Review from Reader Views

Pieces of Someday
Jan Vallone
Gemelli Press (2010)
ISBN 9780982102350
Reviewed by Olivera Baumgartner-Jackson for Reader Views (12/10)
Jan Vallone’s “Pieces of Someday” is an extraordinary book. Memoirs of my contemporaries rarely impress me, unless those people have done something absolutely outstanding, and I would seldom choose to read such memoirs. “Pieces of Someday” was a true exception. Even if I would not have cared for the story – but I did! – I would have read this for the sheer beauty of Ms. Vallone’s writing. Consider this passage: “In those days, I often had a dream, sometimes still do. I’m in a house, climbing stairs, walking hallways. Rarely, it’s modern, picture-windowed; more often Tudor, dark beamed with leaded panes. Its halls are lined with doors knobbed in iron, pewter, glass. I choose a brass knob like a flower, enter a chamber with deep violet walls. Window light filters through an oak tree casting shifting shadows upon another door. I open to a second room, rose red, then another, another, another – green, saffron, flax blue – a Russian Babushka doll of rooms, my heart, a hummingbird.” I was left speechless after so many passages like the aforementioned one, overcame by the sheer beauty and power of them. “… doors knobbed in iron, pewter, glass…”, what a beautiful departure from the “different knobs on the doors”…
Set in New York, Seattle and Italy, this memoir explores a quest for happiness, balance and truth as one woman saw it. While her story is utterly believable and relatable, it is also astonishingly unique and unquestionably delightful. The writing style alone would make me think extremely favorably about “Pieces of Someday,” but then Jan Vallone did something even more extraordinary. She made me care about her life, her struggles and her search for who she was/is and who she truly wanted to be. Few stones were left unturned in her keen explorations of who, what, where, when and why. Her candid musings on the true essence of beauty, the price of career and the search for balance, the importance and meaning of religion, the proper ways to teach and on the many kinds of love were awe-inspiring and oftentimes poignant. Her eye for detail, her ability to bring all the senses to life in a very vivid way, her sharp dialogue and even the truly surprising epilogue made me wish Ms.
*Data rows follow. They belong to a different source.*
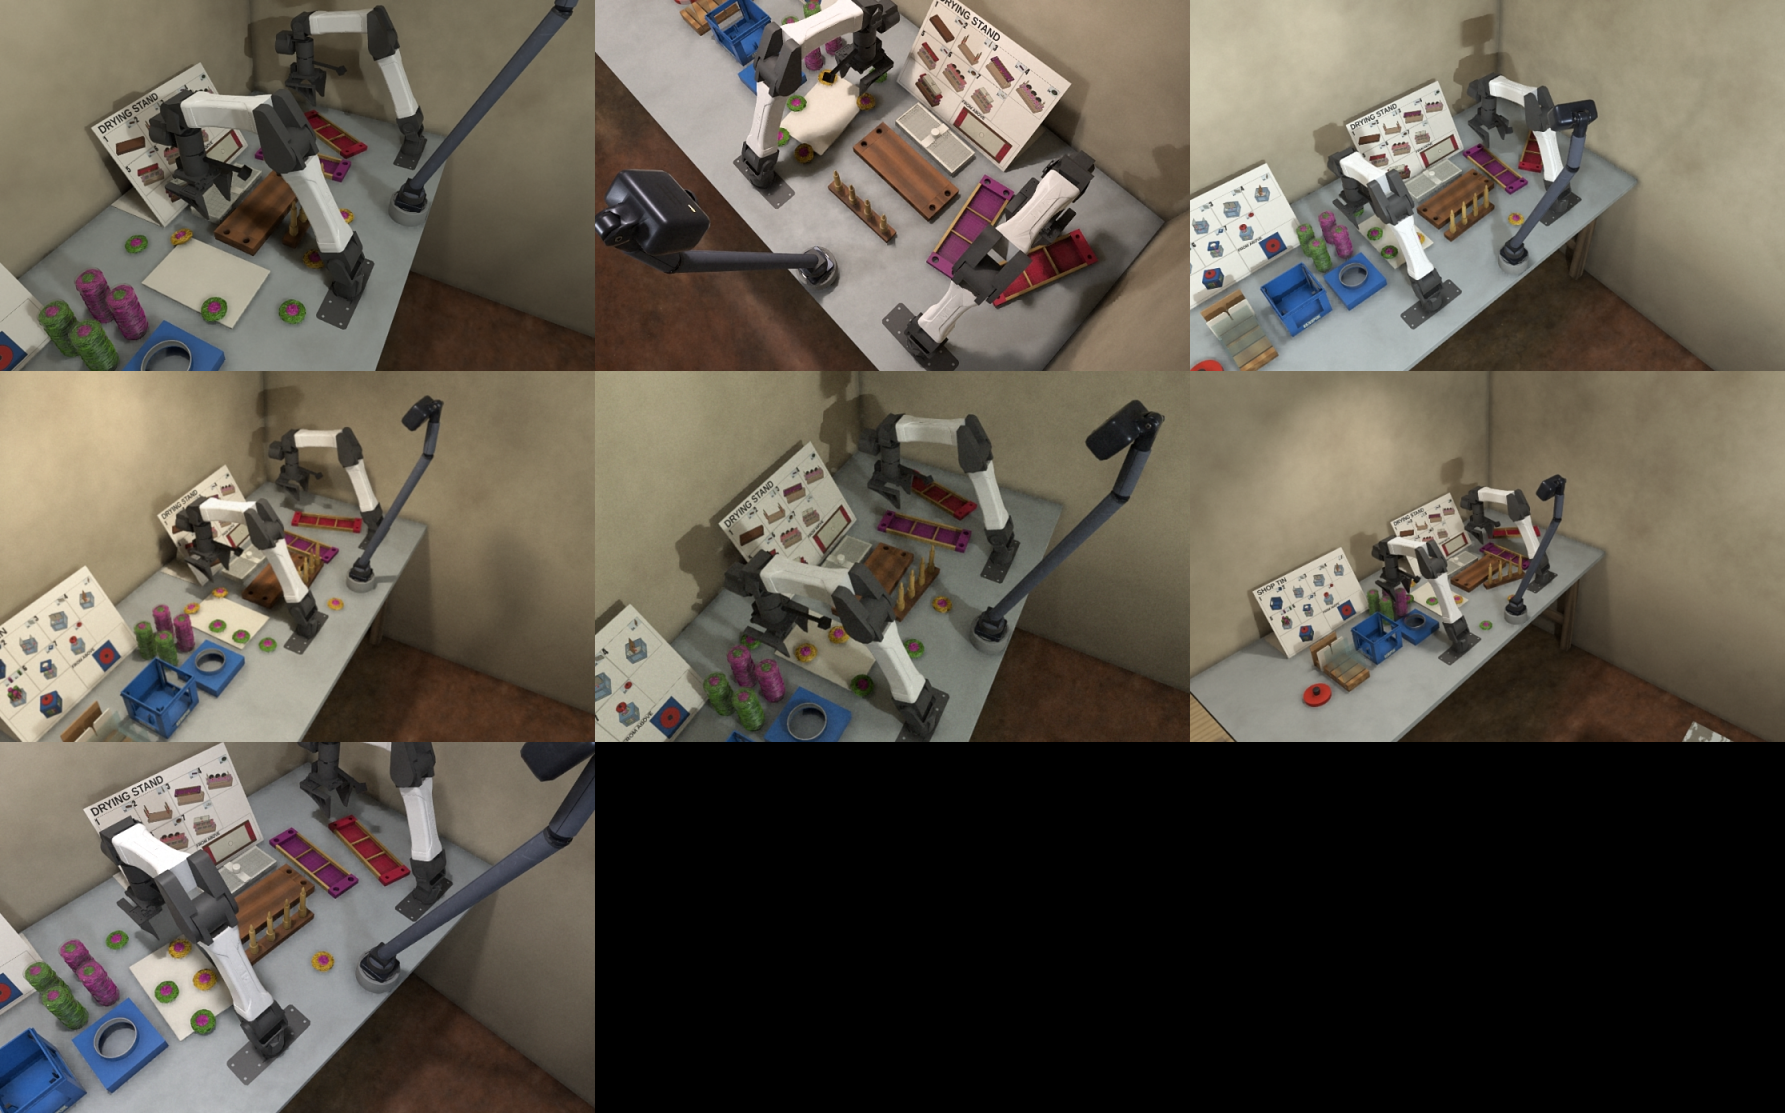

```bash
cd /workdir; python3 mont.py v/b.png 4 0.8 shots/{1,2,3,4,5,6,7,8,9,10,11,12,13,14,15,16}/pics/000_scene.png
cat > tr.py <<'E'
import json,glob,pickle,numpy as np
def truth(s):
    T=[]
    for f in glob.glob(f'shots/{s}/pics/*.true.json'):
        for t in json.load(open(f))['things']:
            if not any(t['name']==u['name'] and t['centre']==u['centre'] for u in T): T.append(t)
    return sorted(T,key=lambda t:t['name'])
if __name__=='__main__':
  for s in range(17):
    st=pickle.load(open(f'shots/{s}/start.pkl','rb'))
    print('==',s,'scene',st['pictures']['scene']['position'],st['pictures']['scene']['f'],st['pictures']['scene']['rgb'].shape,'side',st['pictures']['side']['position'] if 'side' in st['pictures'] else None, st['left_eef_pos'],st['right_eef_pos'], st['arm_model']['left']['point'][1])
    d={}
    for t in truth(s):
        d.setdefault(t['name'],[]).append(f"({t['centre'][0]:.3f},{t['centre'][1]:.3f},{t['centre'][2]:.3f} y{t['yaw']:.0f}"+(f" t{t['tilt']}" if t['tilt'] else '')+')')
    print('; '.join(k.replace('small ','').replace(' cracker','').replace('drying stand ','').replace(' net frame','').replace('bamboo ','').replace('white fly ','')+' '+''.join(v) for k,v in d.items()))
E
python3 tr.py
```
Vallone’s “Pieces of Someday” would never end. But end it did, leaving me amazed and joyful, as true beauty always will. This is a book that everybody could relate to, and I would recommend it highly to anybody who takes pleasure in the beauty of a well written sentence – or many of them.

Saturday, October 2, 2010

Saturday, April 17, 2010

Wonderful Review





I'm very excited to share the first review that's appeared on my memoir, Pieces of Someday, which was published in January. Greg Wolfe, who wrote the review, is highly respected, so his praise means a lot to me. He is the founder and editor of IMAGE, a leading literary quarterly, directs the Master of Fine Arts program in creative writing at Seattle Pacific University and has served as a judge for the National Book Awards. He has published many books and essays. His interest is what he calls the intersection of faith and art, so that's the angle he focuses on in the review. Here is the text:

Pieces of Someday by Jan Vallone

Memoir is a literary form that is an endless source of controversy. Some consider it inherently narcissistic while others argue that it will replace the novel as the primary form of serious literary prose. But there is one point that many people can agree upon: the rise of memoir as an art form has demonstrated that it isn't the fame of the author--or her wild adventures or bizarre life experiences--that makes for a good story. Rather, great memoirs are characterized by the quality of their attention to the universal, quotidian experiences of human life--and the honest, courageous exploration of the self, proverbial warts and all. By this measure, Jan Vallone's memoir, Pieces of Someday, is a wonderful addition to the literature. A New York Italian-American with a complicated relationship to her father, Vallone ignores her early artistic impulses to adopt her father's profession--the law. Marriage, a vintage house, and worldly success follow, but prove inadequate. Vallone's struggles with infertility and her decision to adopt, her growing frustration with lawyering and her mid-life shift to teaching literature and creative writing in an Orthodox Jewish yeshiva, turn her world upside down. Teaching and children provide her with a deep sense of fulfillment but come with their own griefs, tensions, and uncertainties. And then faith makes an entrance, in the form of her return to the Catholic Church she has known and not-known throughout her life. As Vallone's memoir opens, she's sitting in church, wondering about her life. A childhood friend has told her that life is a circle; her father made her feel that it is a linear path. But sitting in the pew she decides that it is more like stained glass: "composed of bits of translucency and opacity--fragments of yesterday, chips of today, pieces of someday, soldered with time. Some jewel-like and whole. Some fractured by the weather.... Only fusion and repair complete the image and allow us to make out the picture." Vallone's narrative gift--by turns lyrical, funny, and raw--combined with her newfound awareness of grace provide the "fusion and repair" that renders a life whole and meaningful. Read about her life and gain new insight into yours.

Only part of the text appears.